There’s nothing more dangerous than ignoring culture. Nothing fatal as ignorance when it comes to cultural principles. For cultural principles are made equally of ideology and of ideals. And while ideals shape the world -– ideology will surely destroy it.

Mentioning any clash of civilizations produces vehement denial. Fair enough. Wherefore art these civilizations? Whereabouts is even bare civility remaining? Thus and however, though -– nobody can deny how cultures are clashing. No one tries denying cultures clash like there’s no tomorrow.

What tomorrow? The long cold-war years are over. Done, those days of superpowers balancing, cavorting on the cutting edge of mutually assured destruction.
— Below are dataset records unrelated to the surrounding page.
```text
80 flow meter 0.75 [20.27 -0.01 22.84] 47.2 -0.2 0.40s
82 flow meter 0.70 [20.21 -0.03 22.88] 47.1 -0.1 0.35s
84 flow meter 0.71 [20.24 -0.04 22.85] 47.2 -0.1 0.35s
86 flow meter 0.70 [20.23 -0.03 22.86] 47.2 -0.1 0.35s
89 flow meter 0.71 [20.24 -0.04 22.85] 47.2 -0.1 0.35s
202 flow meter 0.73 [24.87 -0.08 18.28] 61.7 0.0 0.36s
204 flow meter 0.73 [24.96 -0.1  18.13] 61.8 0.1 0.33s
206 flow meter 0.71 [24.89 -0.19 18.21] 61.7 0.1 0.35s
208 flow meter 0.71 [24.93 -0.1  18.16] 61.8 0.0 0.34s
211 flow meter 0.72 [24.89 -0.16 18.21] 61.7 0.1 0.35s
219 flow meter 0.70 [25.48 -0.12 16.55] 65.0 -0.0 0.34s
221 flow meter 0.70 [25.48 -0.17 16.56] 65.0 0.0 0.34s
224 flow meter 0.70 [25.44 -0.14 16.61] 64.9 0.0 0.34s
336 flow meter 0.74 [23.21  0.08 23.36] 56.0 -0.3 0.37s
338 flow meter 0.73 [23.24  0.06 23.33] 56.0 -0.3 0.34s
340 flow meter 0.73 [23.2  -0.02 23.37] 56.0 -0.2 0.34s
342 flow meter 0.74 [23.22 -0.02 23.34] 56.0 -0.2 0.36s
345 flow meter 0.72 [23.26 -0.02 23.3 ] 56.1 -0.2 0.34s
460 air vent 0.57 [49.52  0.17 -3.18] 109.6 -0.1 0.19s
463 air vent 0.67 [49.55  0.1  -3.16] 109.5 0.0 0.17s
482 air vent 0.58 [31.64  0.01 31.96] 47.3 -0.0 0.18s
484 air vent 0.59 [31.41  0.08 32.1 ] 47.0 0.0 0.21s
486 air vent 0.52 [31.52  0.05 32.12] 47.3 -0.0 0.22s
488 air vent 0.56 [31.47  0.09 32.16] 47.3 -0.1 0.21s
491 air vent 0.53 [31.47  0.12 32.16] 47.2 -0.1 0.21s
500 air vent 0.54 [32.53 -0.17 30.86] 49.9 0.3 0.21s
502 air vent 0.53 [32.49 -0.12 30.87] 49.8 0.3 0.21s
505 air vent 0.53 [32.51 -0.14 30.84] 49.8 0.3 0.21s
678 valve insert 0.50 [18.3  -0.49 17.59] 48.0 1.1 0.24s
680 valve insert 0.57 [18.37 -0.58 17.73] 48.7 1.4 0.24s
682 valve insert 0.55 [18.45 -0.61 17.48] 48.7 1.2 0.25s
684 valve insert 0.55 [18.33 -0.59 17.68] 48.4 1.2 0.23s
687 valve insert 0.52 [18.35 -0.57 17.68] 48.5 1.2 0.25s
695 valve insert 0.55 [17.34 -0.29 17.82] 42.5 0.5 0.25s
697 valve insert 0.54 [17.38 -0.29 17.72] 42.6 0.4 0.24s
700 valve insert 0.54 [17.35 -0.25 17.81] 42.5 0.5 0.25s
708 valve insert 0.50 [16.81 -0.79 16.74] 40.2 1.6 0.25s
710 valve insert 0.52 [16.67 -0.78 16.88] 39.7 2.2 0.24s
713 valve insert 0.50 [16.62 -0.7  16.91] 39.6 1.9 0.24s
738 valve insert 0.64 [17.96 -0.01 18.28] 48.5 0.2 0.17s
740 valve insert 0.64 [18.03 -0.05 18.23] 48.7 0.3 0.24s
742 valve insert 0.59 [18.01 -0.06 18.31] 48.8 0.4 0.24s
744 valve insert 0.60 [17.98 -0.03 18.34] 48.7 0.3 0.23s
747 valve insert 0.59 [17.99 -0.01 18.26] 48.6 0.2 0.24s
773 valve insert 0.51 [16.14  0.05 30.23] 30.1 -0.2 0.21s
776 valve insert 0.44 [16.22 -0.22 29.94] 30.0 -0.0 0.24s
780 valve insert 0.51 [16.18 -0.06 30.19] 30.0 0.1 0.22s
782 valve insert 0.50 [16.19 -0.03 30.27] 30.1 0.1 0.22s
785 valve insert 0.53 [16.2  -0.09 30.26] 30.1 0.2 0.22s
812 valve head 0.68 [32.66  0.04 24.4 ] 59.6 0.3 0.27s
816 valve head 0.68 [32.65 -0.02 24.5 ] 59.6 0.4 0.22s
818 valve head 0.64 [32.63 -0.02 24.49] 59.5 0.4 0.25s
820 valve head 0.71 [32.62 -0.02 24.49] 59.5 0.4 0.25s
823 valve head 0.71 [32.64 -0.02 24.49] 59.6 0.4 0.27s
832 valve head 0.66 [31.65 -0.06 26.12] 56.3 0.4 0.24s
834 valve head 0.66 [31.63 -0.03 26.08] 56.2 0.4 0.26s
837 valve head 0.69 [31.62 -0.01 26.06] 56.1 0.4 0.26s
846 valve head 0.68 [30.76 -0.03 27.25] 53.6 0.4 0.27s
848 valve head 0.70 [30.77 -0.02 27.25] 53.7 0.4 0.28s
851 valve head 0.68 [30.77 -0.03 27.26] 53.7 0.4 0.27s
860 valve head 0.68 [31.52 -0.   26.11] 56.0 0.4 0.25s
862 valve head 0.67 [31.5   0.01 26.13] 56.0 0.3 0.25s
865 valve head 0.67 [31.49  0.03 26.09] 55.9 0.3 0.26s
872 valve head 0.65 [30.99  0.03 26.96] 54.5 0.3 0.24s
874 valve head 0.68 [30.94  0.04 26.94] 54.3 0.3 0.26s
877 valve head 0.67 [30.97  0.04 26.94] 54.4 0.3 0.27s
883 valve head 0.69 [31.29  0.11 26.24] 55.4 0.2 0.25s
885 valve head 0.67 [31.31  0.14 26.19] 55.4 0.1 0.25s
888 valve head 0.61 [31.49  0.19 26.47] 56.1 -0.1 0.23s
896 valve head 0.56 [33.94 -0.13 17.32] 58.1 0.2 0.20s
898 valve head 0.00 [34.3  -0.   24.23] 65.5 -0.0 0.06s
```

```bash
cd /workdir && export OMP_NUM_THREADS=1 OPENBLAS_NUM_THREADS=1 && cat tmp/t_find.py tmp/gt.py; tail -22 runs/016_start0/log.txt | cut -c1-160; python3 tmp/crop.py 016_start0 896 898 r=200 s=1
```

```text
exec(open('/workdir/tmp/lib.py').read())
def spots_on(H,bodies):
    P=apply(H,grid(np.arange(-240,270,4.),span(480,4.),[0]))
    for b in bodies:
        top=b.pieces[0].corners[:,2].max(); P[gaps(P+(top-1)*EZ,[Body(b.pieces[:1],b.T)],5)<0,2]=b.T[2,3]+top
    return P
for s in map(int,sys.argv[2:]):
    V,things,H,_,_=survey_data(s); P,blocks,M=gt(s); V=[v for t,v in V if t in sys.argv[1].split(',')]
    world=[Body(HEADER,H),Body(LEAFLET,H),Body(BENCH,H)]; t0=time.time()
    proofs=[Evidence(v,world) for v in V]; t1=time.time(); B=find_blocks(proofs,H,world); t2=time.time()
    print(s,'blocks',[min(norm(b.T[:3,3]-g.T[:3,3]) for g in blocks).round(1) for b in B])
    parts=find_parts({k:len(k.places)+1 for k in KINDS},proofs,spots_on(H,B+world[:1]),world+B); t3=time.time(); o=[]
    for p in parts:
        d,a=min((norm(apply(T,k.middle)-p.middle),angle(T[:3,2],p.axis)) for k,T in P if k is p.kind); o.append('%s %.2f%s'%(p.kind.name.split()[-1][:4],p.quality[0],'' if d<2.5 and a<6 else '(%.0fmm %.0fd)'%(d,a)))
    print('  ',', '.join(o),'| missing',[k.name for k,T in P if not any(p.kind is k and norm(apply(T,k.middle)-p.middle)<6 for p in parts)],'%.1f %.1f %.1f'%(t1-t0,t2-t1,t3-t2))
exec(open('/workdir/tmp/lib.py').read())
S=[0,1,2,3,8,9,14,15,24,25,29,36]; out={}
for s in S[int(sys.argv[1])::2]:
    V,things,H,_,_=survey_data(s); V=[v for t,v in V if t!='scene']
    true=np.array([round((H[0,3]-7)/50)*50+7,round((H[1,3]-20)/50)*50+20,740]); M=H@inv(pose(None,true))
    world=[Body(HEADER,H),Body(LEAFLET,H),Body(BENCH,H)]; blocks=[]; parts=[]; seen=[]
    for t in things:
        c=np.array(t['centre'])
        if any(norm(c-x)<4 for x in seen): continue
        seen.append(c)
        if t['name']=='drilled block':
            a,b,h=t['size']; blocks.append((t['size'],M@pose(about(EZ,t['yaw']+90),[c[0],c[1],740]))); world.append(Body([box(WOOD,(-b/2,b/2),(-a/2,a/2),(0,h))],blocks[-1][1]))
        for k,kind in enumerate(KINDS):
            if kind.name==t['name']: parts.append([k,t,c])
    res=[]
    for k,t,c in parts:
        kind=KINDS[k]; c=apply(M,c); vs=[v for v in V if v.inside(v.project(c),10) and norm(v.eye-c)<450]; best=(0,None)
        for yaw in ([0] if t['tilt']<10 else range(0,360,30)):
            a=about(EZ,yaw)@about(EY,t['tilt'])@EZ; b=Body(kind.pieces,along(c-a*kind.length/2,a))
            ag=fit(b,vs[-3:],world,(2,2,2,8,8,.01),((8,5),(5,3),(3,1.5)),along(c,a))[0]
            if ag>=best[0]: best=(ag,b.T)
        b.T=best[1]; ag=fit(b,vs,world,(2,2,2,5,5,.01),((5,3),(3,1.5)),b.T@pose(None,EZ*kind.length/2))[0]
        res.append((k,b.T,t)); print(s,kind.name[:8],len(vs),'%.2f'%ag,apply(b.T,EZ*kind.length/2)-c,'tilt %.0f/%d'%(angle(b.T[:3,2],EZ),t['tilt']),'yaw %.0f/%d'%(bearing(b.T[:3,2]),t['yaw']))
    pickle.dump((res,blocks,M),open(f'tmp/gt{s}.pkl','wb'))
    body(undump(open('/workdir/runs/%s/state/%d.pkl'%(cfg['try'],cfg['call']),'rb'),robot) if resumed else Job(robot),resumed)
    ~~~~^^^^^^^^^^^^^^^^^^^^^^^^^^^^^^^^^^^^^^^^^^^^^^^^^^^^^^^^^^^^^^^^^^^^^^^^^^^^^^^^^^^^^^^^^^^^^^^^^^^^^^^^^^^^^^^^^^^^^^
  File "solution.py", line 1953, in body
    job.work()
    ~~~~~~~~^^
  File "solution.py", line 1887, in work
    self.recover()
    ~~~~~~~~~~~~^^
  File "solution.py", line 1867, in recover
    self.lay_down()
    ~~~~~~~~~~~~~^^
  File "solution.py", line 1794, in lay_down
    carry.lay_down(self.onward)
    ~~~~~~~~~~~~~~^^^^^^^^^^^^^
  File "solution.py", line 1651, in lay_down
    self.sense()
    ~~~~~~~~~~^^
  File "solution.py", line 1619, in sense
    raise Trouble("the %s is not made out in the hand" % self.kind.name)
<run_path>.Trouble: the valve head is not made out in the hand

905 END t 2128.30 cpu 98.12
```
Perhaps coming to grips with climate change isn’t hopeless -– should we only work together in good time. But what hope of working together? What hope while the conjunction of militant fundamentalism with weapons of mass destruction approaches? The spectre of our twenty-first century looms too vast. Threatening, as it does, to shroud us not only in greenhouse gasses -– but also in unholy smoke of mushroom clouds.

In “The Politics of God” (New York Times Magazine, August 19, 2007) -- an essay adapted from his forthcoming book -– Columbia University’s Mark Lilla declares understanding political theology “[T]he most urgent intellectual and political task of the present time.” And he’s right. Whatever called, we absolutely can’t afford persisting in ignorance when it comes to political theology -– perhaps better known as militant fundamentalism.

Lilla is quite right, as well, to point out how categorically our ignorance persists:
.. we see political theology, especially in its Islamic form -– as an atavism requiring psychological or sociological analysis but not serious intellectual engagement. Islamists, even if they are learned professionals, appear to us primarily as frustrated, irrational representatives of frustrated, irrational societies, nothing more. We live, so to speak, on the other shore. When we observe those on the opposite bank, we are puzzled, since we have only a distant memory of what it was like to think as they do. We all face the same questions of political existence, yet their way of answering them has become alien to us. On one shore, political institutions are conceived in terms of divine authority and spiritual redemption; on the other they are not. And that, as Robert Frost might have put it, makes all the difference.
Indeed. But what to do? How even to begin emerging from our ignorance concerning cultural principles entailing militant fundamentalism? Lilla proposes we get in touch with our own fundamentalist roots:
Even the most stable and successful democracies, with the most high-minded and civilized believers, have proved vulnerable to political messianism and its theological justification. If we can understand how that was possible in the advanced West, if we can hear political theology speaking in a more recognizable tongue, represented by people in familiar dress with familiar names, perhaps then we can remind ourselves how the world looks from its perspective. This would be a small step toward measuring the challenge we face and deciding how to respond.
Is that so? Could we do that? Take that one “small step” to reminding ourselves? To get in touch with our own fundamentalist roots? No. Not likely. Not by however many small steps.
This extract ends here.